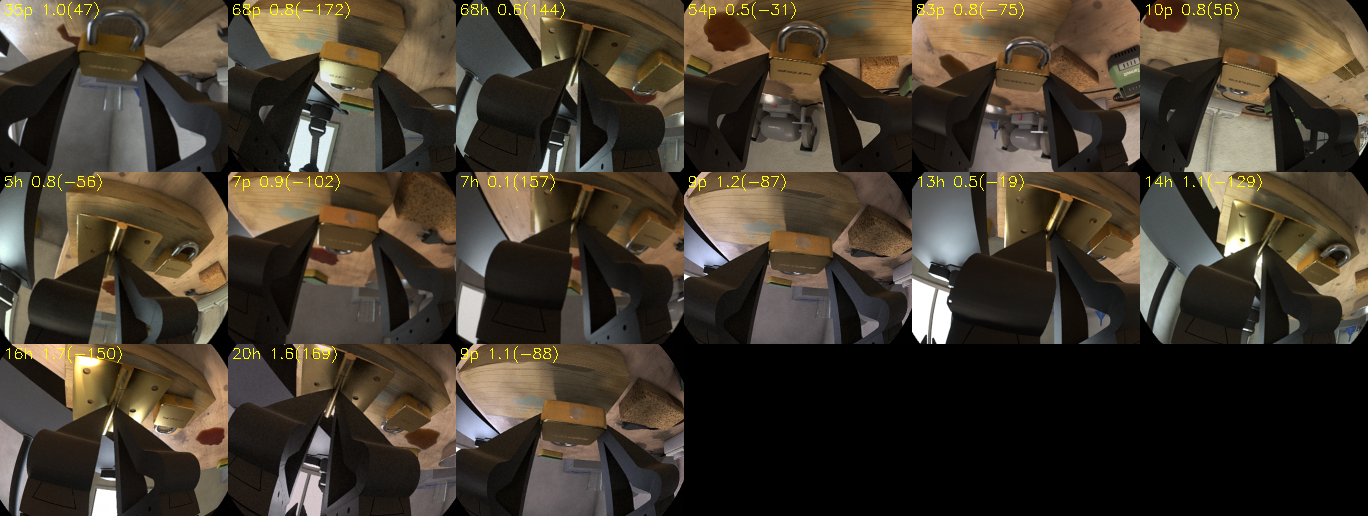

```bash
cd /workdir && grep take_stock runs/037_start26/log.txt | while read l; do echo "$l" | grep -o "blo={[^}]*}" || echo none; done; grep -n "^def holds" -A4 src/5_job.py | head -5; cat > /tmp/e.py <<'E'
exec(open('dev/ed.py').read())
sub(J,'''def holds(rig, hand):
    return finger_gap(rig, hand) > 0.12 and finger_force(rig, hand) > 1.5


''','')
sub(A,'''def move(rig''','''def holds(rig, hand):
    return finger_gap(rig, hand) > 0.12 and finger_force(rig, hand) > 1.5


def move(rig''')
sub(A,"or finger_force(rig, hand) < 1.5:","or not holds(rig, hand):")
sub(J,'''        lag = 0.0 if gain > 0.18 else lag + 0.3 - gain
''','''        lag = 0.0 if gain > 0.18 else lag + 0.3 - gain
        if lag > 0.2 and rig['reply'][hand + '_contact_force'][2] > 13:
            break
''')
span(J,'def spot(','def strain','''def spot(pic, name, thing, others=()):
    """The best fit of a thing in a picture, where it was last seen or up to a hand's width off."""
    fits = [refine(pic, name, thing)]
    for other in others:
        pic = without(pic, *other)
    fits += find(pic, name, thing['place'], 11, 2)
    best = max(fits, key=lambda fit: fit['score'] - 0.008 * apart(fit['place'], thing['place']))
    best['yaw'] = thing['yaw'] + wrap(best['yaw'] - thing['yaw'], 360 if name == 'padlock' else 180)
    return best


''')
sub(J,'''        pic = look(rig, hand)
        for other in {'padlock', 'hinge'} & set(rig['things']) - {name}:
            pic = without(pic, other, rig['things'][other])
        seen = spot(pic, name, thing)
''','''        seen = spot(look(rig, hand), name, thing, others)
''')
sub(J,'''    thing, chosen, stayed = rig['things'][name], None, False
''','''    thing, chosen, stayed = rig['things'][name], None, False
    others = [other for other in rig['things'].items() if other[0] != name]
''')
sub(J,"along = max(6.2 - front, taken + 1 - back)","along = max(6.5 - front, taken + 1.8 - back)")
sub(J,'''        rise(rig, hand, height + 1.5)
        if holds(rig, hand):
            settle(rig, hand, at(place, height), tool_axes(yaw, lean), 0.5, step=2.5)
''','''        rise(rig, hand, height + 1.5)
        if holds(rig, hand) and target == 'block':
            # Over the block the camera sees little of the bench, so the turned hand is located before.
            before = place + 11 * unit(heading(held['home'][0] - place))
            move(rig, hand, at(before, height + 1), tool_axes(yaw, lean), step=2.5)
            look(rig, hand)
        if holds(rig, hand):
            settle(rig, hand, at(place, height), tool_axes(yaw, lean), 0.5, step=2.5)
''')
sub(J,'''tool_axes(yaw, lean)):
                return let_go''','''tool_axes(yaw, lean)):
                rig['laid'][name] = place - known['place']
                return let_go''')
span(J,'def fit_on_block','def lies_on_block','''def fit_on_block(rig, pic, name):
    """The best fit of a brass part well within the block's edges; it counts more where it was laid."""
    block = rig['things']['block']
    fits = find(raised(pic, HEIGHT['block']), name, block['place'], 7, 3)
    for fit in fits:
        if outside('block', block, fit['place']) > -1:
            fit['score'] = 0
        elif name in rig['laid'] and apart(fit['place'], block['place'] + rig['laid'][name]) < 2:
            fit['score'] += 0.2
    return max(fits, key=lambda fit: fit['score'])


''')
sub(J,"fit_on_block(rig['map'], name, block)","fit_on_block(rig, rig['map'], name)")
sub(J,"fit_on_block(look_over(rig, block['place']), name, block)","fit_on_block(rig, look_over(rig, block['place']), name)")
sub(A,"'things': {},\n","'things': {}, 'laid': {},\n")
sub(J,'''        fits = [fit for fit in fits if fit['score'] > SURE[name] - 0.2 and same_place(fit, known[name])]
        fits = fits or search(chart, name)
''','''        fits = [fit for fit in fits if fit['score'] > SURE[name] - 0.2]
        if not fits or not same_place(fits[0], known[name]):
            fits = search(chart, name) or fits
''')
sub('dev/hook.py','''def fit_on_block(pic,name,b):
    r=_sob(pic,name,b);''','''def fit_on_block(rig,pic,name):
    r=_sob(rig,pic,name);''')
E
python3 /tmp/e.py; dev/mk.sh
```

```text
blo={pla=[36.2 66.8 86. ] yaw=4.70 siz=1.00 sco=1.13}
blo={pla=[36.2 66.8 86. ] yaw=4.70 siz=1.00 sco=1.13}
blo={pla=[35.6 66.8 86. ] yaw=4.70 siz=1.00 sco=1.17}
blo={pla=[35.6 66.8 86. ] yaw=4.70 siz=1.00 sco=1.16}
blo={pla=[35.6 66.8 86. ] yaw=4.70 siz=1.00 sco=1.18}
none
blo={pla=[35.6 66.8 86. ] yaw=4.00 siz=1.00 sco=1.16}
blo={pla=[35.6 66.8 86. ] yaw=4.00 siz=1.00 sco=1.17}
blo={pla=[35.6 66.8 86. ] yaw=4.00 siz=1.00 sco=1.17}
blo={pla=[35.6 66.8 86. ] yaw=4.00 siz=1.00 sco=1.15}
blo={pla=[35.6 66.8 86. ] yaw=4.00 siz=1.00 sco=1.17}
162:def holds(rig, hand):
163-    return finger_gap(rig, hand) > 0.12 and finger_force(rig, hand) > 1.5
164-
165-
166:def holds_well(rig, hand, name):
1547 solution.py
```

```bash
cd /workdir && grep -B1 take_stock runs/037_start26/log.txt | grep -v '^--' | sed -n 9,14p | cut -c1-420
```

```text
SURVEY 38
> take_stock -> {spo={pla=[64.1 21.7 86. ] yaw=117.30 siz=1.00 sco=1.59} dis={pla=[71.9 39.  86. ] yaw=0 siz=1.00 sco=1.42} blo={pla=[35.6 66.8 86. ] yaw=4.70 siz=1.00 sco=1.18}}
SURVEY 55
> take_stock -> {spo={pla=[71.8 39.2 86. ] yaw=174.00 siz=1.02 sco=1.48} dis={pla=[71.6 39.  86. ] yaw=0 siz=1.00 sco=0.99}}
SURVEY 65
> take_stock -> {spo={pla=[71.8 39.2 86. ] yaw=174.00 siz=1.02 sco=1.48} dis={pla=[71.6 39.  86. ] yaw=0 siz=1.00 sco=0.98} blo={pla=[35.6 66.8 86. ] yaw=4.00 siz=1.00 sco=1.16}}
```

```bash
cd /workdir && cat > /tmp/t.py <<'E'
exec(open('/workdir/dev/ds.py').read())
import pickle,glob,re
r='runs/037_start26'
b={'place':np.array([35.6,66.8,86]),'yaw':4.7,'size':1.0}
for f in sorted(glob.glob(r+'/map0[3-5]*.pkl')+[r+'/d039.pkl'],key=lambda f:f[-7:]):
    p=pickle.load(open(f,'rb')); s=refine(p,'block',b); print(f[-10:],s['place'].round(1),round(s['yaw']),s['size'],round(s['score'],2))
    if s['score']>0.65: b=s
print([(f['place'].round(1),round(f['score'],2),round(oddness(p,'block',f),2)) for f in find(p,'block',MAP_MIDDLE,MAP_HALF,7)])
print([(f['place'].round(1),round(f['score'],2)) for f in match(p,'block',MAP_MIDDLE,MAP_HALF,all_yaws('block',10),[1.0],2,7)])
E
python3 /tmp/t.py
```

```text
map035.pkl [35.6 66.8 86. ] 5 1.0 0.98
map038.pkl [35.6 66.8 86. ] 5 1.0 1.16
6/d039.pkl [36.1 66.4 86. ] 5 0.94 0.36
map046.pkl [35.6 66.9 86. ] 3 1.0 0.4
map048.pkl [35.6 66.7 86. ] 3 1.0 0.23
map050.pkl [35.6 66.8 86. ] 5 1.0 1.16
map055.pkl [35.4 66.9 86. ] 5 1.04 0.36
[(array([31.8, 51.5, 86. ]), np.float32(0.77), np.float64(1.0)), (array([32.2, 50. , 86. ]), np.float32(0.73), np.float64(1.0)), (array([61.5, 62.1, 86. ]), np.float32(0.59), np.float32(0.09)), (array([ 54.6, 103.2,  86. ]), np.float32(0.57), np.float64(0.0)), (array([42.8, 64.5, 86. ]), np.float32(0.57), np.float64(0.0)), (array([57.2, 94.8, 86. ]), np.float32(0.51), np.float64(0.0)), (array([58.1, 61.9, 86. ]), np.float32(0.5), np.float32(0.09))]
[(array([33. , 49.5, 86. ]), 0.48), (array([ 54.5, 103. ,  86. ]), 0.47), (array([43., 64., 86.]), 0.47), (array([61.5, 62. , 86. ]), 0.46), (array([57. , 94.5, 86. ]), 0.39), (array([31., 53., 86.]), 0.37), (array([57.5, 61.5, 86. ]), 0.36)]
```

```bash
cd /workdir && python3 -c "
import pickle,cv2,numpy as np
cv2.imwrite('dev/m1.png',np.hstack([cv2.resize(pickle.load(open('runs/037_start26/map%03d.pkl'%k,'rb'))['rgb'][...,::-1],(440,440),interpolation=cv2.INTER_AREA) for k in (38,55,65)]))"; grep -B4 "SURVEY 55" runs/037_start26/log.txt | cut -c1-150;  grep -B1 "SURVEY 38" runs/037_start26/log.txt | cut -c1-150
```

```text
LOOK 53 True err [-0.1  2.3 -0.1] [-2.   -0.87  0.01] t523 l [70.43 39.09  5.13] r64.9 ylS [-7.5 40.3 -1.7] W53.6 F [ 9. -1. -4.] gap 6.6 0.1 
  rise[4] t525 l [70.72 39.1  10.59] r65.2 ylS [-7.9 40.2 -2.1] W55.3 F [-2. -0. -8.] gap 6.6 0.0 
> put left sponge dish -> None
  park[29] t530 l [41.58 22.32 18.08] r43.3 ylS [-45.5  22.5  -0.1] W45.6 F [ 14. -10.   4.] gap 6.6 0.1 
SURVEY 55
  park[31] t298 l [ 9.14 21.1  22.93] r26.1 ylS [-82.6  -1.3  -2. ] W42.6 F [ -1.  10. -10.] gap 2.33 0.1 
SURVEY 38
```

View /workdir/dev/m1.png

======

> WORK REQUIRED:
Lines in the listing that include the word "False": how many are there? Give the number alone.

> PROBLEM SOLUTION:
2